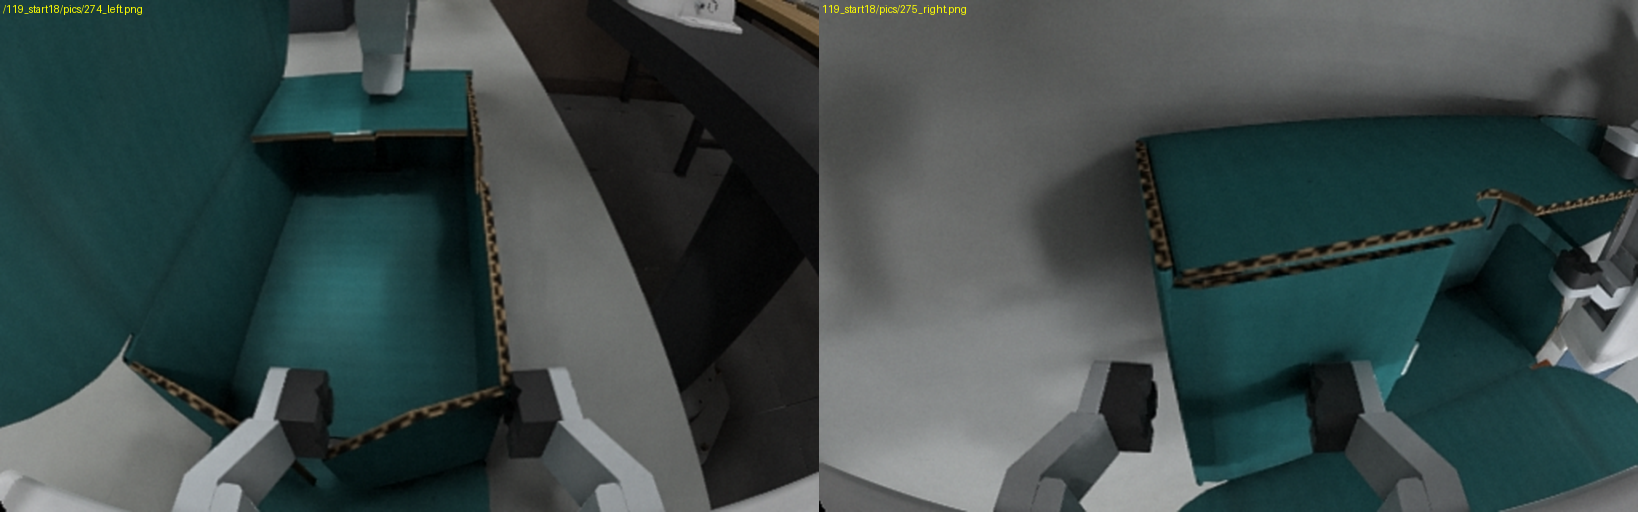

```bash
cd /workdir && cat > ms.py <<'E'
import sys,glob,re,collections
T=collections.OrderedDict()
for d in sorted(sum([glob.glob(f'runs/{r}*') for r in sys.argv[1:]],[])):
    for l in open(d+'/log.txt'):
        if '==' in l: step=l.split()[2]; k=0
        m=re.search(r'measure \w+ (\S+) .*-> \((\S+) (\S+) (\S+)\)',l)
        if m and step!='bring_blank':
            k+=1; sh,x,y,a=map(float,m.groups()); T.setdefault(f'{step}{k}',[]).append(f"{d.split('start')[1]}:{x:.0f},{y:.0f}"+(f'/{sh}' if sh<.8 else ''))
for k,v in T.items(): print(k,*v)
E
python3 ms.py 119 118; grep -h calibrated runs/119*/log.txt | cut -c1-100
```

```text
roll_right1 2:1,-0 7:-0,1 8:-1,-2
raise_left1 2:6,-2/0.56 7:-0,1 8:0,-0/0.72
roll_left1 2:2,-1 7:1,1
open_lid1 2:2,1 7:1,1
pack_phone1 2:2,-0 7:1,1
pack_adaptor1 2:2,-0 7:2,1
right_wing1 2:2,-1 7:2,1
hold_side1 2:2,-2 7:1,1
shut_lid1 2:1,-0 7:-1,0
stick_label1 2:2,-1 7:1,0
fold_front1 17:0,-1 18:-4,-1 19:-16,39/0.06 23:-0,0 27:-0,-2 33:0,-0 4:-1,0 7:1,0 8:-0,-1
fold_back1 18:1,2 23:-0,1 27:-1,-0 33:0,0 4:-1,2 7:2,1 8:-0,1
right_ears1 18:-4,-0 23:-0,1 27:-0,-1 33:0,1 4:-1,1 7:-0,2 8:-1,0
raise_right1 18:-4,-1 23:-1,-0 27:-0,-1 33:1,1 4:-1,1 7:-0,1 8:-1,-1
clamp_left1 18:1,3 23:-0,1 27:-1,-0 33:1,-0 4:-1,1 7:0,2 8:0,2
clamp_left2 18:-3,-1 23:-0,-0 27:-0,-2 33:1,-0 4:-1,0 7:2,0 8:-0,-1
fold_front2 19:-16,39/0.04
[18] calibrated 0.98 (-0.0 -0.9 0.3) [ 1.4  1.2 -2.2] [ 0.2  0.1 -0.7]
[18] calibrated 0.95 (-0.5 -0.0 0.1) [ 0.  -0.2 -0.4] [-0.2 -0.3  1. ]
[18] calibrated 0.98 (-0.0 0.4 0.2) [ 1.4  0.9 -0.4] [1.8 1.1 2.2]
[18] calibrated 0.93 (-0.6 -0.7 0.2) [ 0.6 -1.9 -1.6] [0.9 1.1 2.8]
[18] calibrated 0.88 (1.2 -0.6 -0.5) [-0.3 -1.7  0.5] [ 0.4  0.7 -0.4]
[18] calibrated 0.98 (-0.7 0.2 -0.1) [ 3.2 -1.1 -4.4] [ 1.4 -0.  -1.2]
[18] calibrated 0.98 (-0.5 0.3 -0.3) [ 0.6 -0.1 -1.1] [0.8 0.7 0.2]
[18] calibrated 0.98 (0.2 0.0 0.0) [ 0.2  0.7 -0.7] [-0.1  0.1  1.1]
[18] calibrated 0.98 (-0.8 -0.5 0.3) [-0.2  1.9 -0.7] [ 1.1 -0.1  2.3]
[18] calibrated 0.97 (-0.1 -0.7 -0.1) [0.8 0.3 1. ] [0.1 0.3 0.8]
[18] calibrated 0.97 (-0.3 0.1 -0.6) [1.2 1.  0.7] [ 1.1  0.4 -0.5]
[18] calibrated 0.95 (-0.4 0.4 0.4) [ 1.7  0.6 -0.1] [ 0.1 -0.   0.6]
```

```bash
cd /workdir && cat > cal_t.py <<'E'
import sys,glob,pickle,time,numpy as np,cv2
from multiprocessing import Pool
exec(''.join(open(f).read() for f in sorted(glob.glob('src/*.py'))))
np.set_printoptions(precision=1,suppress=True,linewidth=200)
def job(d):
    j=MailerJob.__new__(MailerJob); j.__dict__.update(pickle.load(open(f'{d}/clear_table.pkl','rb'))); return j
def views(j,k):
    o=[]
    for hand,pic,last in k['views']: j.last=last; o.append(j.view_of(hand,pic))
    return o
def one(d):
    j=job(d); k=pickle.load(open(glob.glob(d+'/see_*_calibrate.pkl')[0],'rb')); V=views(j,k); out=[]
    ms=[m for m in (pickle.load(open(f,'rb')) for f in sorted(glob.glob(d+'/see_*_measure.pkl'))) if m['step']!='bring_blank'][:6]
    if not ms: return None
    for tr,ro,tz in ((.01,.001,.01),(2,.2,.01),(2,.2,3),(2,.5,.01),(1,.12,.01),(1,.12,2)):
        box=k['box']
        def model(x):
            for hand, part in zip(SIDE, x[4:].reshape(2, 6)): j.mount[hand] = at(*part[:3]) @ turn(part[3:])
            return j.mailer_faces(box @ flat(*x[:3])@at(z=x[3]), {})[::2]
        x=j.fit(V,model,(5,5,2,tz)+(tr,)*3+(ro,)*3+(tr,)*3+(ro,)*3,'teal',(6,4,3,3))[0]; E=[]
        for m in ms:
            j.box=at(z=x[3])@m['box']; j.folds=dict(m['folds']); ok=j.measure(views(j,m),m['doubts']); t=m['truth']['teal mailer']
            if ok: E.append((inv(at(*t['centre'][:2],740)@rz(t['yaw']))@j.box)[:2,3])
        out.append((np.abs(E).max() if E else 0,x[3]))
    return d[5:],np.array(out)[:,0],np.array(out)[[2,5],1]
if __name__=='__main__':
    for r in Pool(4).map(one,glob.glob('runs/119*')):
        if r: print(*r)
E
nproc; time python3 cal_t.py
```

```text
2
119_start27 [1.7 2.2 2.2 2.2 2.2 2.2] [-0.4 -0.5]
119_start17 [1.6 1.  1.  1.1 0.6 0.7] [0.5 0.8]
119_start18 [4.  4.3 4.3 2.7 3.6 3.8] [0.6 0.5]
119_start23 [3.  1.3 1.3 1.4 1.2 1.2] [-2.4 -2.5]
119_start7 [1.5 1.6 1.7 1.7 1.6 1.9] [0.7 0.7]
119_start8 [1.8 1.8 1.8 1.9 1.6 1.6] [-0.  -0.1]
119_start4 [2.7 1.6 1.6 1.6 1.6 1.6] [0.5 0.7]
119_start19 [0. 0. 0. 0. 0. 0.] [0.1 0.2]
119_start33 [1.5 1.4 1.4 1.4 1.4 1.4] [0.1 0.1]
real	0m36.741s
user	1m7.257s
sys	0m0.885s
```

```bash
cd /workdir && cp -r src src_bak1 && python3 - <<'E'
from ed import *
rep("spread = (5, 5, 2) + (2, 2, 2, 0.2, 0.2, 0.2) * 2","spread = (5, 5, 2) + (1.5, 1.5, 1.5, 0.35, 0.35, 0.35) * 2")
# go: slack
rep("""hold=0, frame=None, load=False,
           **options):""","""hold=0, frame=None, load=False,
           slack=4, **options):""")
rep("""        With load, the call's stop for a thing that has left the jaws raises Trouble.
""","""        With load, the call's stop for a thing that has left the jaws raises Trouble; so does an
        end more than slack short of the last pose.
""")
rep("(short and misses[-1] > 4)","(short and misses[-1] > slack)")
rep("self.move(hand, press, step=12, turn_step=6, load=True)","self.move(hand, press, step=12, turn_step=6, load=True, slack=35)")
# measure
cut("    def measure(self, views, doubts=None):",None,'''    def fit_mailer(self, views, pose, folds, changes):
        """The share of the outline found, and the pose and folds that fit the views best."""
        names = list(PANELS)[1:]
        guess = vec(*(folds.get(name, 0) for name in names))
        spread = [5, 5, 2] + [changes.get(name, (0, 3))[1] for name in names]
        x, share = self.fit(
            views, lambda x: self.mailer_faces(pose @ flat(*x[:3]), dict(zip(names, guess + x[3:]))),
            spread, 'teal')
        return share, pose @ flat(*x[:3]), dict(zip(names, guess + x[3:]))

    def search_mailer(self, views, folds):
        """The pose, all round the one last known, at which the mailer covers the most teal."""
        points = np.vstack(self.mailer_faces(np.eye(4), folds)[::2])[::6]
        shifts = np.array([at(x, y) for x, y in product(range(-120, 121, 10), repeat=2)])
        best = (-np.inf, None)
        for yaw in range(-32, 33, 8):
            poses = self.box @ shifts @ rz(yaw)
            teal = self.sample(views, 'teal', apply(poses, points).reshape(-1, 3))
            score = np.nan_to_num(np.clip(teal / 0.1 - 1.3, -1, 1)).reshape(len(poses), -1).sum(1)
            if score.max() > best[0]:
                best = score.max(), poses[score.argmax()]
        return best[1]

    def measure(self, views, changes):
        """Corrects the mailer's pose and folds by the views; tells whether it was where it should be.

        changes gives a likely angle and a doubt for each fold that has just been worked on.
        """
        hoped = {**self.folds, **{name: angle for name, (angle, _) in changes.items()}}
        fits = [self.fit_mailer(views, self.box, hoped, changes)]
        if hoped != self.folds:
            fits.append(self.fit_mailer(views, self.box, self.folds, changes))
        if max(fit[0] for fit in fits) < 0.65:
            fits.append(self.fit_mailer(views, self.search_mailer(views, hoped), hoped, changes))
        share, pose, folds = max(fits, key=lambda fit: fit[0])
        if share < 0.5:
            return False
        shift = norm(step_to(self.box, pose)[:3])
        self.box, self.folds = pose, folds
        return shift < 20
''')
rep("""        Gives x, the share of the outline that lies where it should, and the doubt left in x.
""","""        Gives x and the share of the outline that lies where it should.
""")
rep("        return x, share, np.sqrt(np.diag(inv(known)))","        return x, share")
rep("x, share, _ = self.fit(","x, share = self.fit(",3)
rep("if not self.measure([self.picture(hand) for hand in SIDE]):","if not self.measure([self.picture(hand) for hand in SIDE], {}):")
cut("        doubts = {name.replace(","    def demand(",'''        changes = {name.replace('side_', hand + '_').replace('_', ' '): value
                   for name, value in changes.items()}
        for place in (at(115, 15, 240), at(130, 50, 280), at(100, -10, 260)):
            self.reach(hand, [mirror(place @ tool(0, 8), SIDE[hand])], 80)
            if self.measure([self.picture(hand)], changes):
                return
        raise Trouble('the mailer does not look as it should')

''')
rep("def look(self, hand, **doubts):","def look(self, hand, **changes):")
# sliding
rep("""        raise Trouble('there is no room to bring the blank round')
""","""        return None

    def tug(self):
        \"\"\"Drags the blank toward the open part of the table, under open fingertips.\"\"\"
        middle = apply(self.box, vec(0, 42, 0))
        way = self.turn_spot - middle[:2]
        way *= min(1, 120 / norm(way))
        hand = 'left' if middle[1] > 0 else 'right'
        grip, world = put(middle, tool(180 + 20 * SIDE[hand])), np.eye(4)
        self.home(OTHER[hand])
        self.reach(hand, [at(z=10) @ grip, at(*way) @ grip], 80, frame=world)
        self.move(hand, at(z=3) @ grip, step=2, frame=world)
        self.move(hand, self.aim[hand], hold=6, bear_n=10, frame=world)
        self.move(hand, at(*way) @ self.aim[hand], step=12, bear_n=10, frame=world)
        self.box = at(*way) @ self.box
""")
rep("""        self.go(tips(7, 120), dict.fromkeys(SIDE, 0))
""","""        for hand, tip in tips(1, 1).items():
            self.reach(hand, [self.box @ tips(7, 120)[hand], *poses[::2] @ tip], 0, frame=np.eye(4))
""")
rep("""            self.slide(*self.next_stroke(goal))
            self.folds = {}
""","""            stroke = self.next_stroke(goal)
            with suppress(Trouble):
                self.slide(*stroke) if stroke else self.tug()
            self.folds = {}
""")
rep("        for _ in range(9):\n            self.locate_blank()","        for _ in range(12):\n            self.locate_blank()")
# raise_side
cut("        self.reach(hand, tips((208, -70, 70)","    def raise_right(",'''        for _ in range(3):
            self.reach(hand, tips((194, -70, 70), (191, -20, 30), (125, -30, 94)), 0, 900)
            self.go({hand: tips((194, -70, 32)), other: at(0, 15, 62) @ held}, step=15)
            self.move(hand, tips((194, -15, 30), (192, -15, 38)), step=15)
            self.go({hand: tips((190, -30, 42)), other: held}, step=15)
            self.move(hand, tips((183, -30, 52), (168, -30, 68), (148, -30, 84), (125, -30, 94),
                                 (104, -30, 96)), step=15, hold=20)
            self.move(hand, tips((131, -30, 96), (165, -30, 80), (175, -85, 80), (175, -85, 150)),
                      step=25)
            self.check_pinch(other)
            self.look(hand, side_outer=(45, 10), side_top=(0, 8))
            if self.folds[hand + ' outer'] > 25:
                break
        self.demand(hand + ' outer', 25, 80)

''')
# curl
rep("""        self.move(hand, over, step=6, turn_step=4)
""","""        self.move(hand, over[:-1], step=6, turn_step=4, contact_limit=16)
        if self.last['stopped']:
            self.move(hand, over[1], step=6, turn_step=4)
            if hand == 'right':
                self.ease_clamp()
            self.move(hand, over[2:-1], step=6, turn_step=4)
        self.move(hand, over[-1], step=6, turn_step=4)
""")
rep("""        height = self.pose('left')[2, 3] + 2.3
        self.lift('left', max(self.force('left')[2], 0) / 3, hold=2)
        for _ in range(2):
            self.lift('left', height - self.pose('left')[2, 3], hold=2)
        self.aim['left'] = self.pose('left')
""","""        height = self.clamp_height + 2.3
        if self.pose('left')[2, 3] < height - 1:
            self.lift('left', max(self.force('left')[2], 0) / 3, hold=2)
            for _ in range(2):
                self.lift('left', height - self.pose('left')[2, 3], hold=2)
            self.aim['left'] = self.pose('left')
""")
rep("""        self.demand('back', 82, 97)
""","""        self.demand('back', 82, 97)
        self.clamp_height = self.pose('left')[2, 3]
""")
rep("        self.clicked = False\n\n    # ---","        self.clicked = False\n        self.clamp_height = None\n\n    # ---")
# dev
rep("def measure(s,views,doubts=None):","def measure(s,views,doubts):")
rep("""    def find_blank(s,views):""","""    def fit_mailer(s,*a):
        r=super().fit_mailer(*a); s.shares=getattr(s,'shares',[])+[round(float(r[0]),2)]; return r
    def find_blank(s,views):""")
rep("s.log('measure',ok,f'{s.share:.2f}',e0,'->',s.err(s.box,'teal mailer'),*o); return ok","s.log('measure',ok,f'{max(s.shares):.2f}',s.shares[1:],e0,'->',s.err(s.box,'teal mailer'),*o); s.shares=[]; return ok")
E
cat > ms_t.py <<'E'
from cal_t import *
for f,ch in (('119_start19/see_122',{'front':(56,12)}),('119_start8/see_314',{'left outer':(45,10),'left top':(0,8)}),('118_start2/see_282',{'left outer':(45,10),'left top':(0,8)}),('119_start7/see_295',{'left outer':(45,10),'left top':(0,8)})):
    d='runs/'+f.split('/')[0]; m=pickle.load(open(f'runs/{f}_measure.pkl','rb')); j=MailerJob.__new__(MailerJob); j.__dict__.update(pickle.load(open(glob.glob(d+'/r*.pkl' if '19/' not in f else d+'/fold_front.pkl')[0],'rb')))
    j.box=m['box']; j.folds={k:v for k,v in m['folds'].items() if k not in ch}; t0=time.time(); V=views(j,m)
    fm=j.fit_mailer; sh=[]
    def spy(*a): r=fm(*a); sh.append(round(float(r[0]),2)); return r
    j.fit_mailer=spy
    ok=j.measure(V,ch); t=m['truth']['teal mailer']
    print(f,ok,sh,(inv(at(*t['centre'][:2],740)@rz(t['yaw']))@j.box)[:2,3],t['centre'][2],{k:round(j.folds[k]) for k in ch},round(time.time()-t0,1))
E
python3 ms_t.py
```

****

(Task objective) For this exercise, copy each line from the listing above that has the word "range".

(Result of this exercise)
        shifts = np.array([at(x, y) for x, y in product(range(-120, 121, 10), repeat=2)])
        for yaw in range(-32, 33, 8):
rep("        for _ in range(9):\n            self.locate_blank()","        for _ in range(12):\n            self.locate_blank()")
cut("        self.reach(hand, tips((208, -70, 70)","    def raise_right(",'''        for _ in range(3):
        for _ in range(2):
            for _ in range(2):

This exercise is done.